Question

How can I demonstrate: $\dfrac{(\sin x+\sin 3x+\sin 5x)}{(\cos x+\cos 3x+\cos 5x)}=\tan 3x$?

Answer 1

Hint: We will first take the LHS of the given equation. We will prove the given trigonometric equation using the trigonometric formulae. We will first consider \[\sin x\] and \[\sin 5x\]in the numerator, and use the formula \[\sin A+\sin B=2\sin \left( \dfrac{A+B}{2} \right)\cos \left( \dfrac{A-B}{2} \right)\]. Then, in the denominator, we will consider \[\cos x\] and \[\cos 5x\], then we will use the formula\[\cos A+\cos B=2\cos \left( \dfrac{A+B}{2} \right)\cos \left( \dfrac{A-B}{2} \right)\]. On solving further, we get the RHS. Hence, proved.

Complete step by step solution:
According to the given question, we have to prove the given equation.
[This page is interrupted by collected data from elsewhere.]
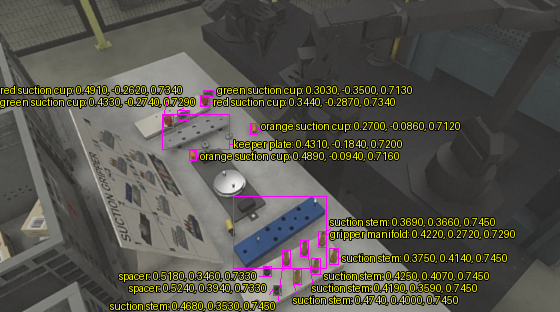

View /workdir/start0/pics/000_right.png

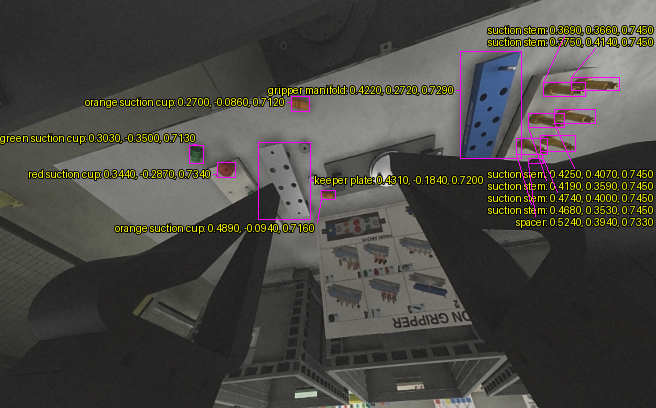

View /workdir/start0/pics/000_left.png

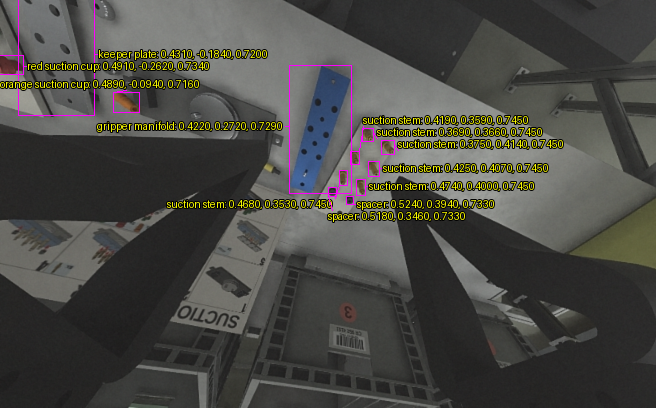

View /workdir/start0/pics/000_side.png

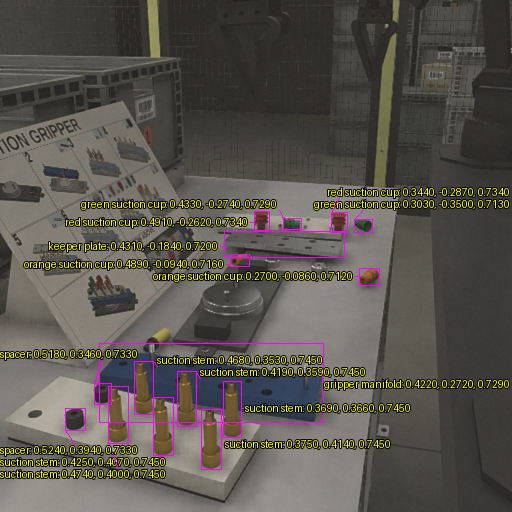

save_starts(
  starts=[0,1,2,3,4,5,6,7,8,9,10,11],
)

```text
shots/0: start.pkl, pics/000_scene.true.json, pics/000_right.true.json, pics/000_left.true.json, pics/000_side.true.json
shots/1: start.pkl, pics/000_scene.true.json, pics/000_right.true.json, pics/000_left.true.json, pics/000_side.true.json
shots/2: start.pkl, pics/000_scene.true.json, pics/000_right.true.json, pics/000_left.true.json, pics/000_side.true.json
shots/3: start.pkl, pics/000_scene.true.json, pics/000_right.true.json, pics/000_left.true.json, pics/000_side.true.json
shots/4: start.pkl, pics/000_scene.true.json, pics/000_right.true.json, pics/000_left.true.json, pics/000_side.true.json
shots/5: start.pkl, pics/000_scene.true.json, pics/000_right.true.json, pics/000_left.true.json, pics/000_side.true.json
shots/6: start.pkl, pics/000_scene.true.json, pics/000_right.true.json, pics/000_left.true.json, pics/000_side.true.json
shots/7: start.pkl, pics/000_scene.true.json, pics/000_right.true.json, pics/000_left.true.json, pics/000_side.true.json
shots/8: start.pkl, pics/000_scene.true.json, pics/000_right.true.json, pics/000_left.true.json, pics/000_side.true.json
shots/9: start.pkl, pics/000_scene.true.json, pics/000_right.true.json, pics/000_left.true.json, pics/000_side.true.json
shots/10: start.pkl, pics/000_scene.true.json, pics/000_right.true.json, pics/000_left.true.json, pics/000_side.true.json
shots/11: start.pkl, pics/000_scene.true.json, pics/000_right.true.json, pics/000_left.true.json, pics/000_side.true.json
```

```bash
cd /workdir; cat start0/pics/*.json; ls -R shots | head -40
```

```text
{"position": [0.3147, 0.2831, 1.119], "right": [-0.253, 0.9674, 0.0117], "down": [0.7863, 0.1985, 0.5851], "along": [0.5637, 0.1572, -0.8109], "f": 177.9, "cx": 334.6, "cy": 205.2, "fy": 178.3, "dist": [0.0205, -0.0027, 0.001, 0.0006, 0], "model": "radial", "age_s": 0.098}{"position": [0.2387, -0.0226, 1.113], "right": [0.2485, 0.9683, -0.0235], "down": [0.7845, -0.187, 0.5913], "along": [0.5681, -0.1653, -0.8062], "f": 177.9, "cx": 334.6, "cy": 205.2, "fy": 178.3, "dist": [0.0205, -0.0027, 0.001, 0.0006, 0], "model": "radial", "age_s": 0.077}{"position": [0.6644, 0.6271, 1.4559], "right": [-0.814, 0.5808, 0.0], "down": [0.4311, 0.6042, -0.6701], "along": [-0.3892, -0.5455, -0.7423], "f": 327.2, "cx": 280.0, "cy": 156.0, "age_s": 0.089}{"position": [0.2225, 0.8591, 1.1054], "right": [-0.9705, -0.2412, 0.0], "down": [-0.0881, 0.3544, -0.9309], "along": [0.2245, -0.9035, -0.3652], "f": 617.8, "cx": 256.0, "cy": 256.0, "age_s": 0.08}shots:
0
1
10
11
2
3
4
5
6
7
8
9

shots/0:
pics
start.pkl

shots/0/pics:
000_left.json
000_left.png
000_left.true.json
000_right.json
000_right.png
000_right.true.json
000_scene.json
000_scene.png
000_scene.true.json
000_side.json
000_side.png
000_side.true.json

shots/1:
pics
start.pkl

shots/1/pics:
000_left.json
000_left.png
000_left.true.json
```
For this, we will make use of the various trigonometric formulae we learnt.
We will take the LHS in the given equation and make it equal to RHS.
The given equation is:
$\dfrac{(\sin x+\sin 3x+\sin 5x)}{(\cos x+\cos 3x+\cos 5x)}=\tan 3x$-----(1)
Taking LHS, we have,
\[\dfrac{(\sin x+\sin 3x+\sin 5x)}{(\cos x+\cos 3x+\cos 5x)}\]
We can see in RHS that the angle that tangent function has, is \[3x\].
So, in the numerator of the LHS, we will first consider the terms \[\sin x\] and \[\sin 5x\]. We will use the formula, that is, \[\sin A+\sin B=2\sin \left( \dfrac{A+B}{2} \right)\cos \left( \dfrac{A-B}{2} \right)\], we get,
\[\Rightarrow \dfrac{(\sin 5x+\sin x+\sin 3x)}{(\cos x+\cos 3x+\cos 5x)}\]
Applying the formula, we get,
\[\Rightarrow \dfrac{(2\sin \left( \dfrac{5x+x}{2} \right)\cos \left( \dfrac{5x-x}{2} \right)+\sin 3x)}{(\cos x+\cos 3x+\cos 5x)}\]
\[\Rightarrow \dfrac{(2\sin \left( \dfrac{6x}{2} \right)\cos \left( \dfrac{4x}{2} \right)+\sin 3x)}{(\cos x+\cos 3x+\cos 5x)}\]
\[\Rightarrow \dfrac{(2\sin \left( 3x \right)\cos \left( 2x \right)+\sin 3x)}{(\cos x+\cos 3x+\cos 5x)}\]
Now, in the denominator, we will consider the terms \[\cos x\] and \[\cos 5x\], and using the formula \[\cos A+\cos B=2\cos \left( \dfrac{A+B}{2} \right)\cos \left( \dfrac{A-B}{2} \right)\], we get,
\[\Rightarrow \dfrac{2\sin 3x\cos 2x+\sin 3x}{(\cos 5x+\cos x)+\cos 3x}\]
Applying the formula, we get,
\[\Rightarrow \dfrac{2\sin 3x\cos 2x+\sin 3x}{2\cos \left( \dfrac{5x+x}{2} \right)\cos \left( \dfrac{5x-x}{2} \right)+\cos 3x}\]
\[\Rightarrow \dfrac{2\sin 3x\cos 2x+\sin 3x}{2\cos \left( \dfrac{6x}{2} \right)\cos \left( \dfrac{4x}{2} \right)+\cos 3x}\]
Solving further, we get,
\[\Rightarrow \dfrac{2\sin 3x\cos 2x+\sin 3x}{2\cos 3x\cos 2x+\cos 3x}\]
We can see common terms both in the numerator as well as in the denominator, so taking the common terms out, we get,
\[\Rightarrow \dfrac{\sin 3x(2\cos 2x+1)}{\cos 3x(2\cos 2x+1)}\]
Cancelling the common terms, we get the expression as,
\[\Rightarrow \dfrac{\sin 3x}{\cos 3x}\]
We know that the ratio of sine and cosine function gives us tangent function. So, we get,
\[\Rightarrow \tan 3x\]
Since, LHS is equal to RHS,
Therefore, we have proved the given $\dfrac{(\sin x+\sin 3x+\sin 5x)}{(\cos x+\cos 3x+\cos 5x)}=\tan 3x$.

Note: The formula used in solving the question should be used keeping in mind the pre-requisites as well as the outcome it would give. We deliberately chose sine and cosine functions with angles \[x\] and \[5x\], so that when the appropriate formula is applied we will function with angle \[3x\]. \[3x\] is required in the LHS expression because we can see \[3x\] in the RHS.